Pourtant, face à l’urgence, nombre de collectivités pensent que la cybersécurité reste hors de leur portée : manque de budgets, de compétences expertes, découragement devant la complexité du sujet… Sur le terrain, cependant, une autre réalité s’impose : beaucoup d’outils existent déjà, mais restent sous-utilisés, faute de méthode ou de ressource.
Le premier réflexe, ce n’est pas d’investir dans de nouvelles solutions, mais bien de commencer par un diagnostic rigoureux de l’existant. Inventaire des matériels, supervision de la sécurité, gestion des accès : tout ou presque est là, même cela est souvent dispersé et rarement maximisé. Le premier pas, ce n’est donc pas de racheter du matériel mais plutôt de commencer par faire l’état des lieux de ce qu’on a. En effet, beaucoup de menaces peuvent déjà être contrées en revalorisant les bases : un antivirus moderne et bien configuré, des politiques d’accès ajustées, un pilotage plus méthodique. Ce n’est pas la technologie qui manque dans les collectivités, mais la mise en cohérence.

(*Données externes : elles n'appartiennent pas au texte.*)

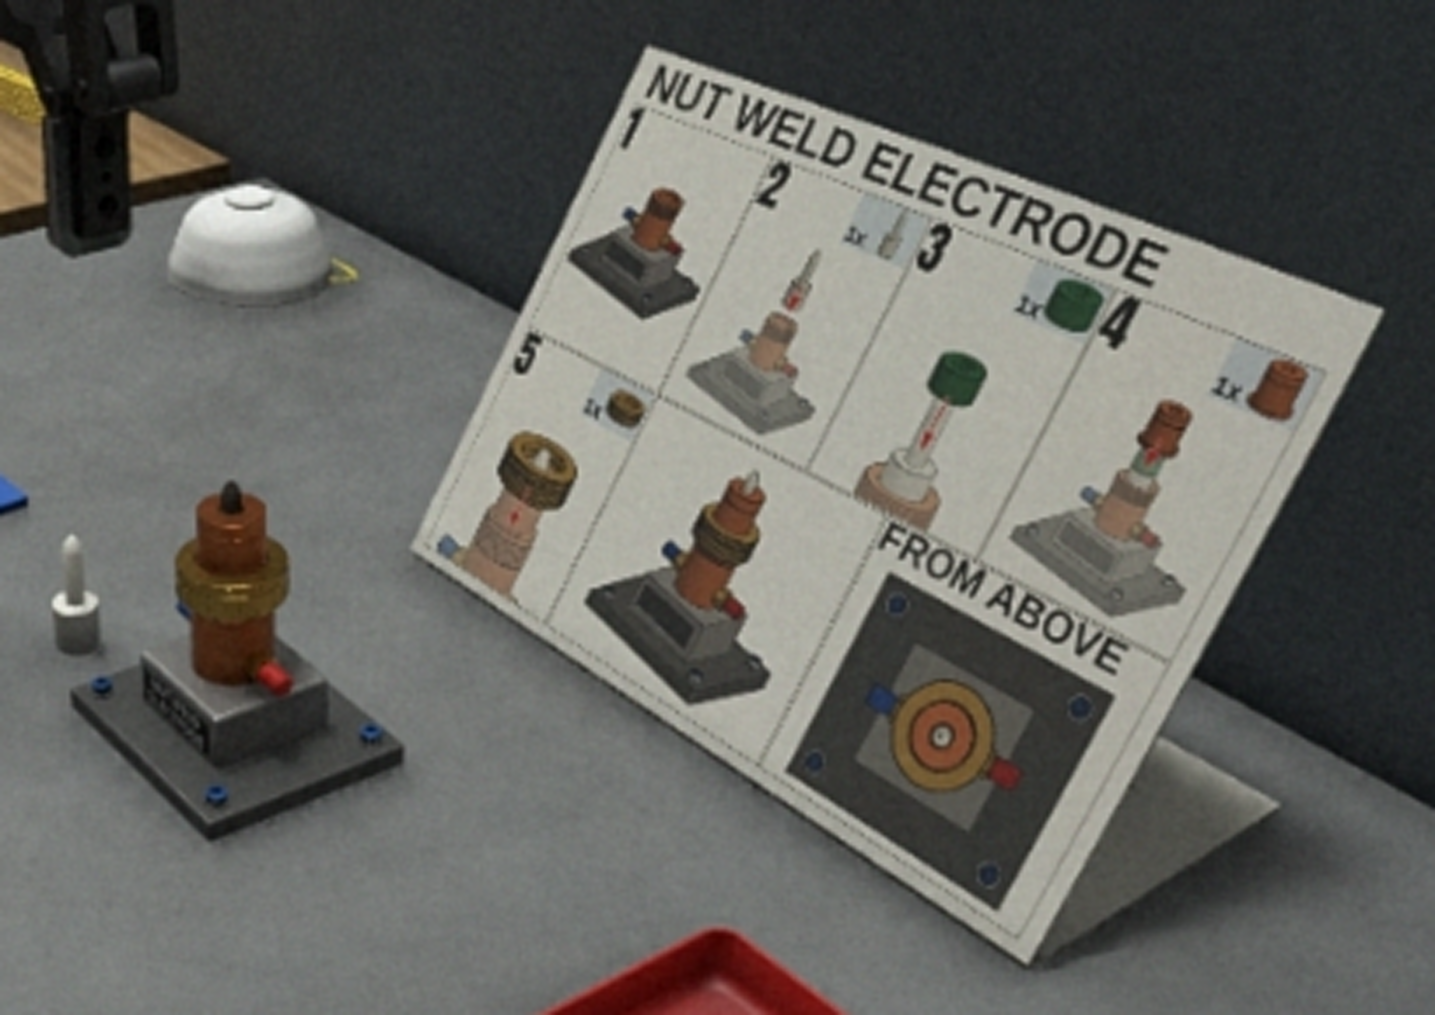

Pour protéger des systèmes critiques sans exploser les moyens, il est temps de remplacer la course à la sophistication par la rationalisation. Trop de dispositifs agissent en silos ; mutualiser leur supervision ou activer des modules de sécurité déjà inclus dans les solutions existantes (gestion des appareils mobiles, protection de la donnée, supervision centralisée…) permet d’aller plus loin, sans ajouter de couches inutiles ni surcharger les équipes.
Ce qui compte en effet, ce n’est pas d’avoir le dernier bijou technologique, mais plutôt de savoir tirer le meilleur de ce qu’on a déjà. Un module de gestion des appareils mobiles (MDM), des fonctions de contrôle des données (DLP), même partielles, peuvent être activés en quelques clics et offrir un cadre de sécurité opérationnel. Un EDR, par exemple, ne suffit pas à lui seul à répondre aux exigences de la directive NIS2, mais en constitue déjà les principales fondations.
Pas besoin donc de la dernière « cyber-usine à gaz » : l’efficacité passe par des solutions lisibles, souples, adaptables aux contraintes du quotidien. C’est ainsi que l’on construit réellement une sécurité durable, compatible avec la réalité du terrain.
L’autre grand écueil ? L’isolement. Entre complexité technique et urgence opérationnelle, les équipes ressentent souvent une solitude lourde à porter. Pourtant, des ressources existent. Le MOOC de Cybermalveillance.gouv.fr apporte les premiers outils opérationnels pour aborder la gestion de crise cyber, en à peine deux heures. Le dispositif public « Mon Aide Cyber » propose, lui, un diagnostic de situation avec un expert indépendant pour structurer des actions immédiates. Des dispositifs supplémentaires, à l’instar du plan CARE pour la santé, peuvent aussi inspirer des démarches de financement ou de renforcement graduel.
À cela s’ajoutent les partenaires spécialisés (MSP/MSSP ou fournisseurs de services – de sécurité - managés), capables de partager le poids de la supervision ou du tri des alertes. Bien choisis, ces alliés complètent et renforcent les forces internes, sans jamais les remplacer.
La cybersécurité des collectivités n’est donc plus l’affaire de quelques experts isolés : c’est une chaîne de coopération et de bonnes pratiques, ouverte sur des relais publics et privés. Le principal risque, aujourd’hui, ce n’est plus le manque d’outils : c’est de rester seul, par inertie ou par lassitude. Mieux vaut agir avec pragmatisme – et décider collectivement de transformer l’existant en réelle forteresse numérique.